Leading the declines was the Kospi, which ended trading at 5,065.14 points, marking one of the worst performances in its recent history, with losses exceeding 12%. The Seoul market was particularly hit by the country’s energy vulnerability and the heavy weighting of export-driven technology giants, which suffered amid the broader risk-off sentiment.
The Nikkei 225 also posted steep losses, closing at 53,834.75 points (-4.3%). In Tokyo, declines were partially cushioned by a weaker yen, but concerns over structurally higher energy costs and renewed inflationary pressures outweighed recent optimism that had supported equities in previous weeks.
Heavy selling was also seen in Hong Kong, where the Hang Seng fell around 2–3%, hovering just above the 25,000 mark, while the Shanghai Composite limited losses yet still finished in negative territory at 4,063.57 points (-1.4%).
The spike in oil and gas prices has reignited fears of a resurgence in global inflation, complicating expectations for monetary easing by major central banks.
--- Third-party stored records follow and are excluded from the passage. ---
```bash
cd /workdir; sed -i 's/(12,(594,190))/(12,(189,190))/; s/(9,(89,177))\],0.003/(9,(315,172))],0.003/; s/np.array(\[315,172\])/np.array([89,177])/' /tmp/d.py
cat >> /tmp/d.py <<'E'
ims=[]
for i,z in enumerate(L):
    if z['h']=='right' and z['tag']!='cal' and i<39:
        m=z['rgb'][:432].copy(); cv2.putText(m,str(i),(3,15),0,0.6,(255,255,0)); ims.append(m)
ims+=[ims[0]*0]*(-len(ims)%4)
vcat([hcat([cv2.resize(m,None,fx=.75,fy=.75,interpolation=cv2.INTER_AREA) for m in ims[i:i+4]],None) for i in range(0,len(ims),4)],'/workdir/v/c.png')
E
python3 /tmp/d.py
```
Market sentiment quickly shifted into full risk-off mode: profit-taking in cyclical and technology stocks, heightened volatility, and increased demand for safe-haven assets.
The March 4 session thus leaves Asian markets facing a climate of heightened uncertainty: as long as geopolitical instability persists, the trajectory of regional equities is likely to be driven more by international developments than by domestic economic fundamentals.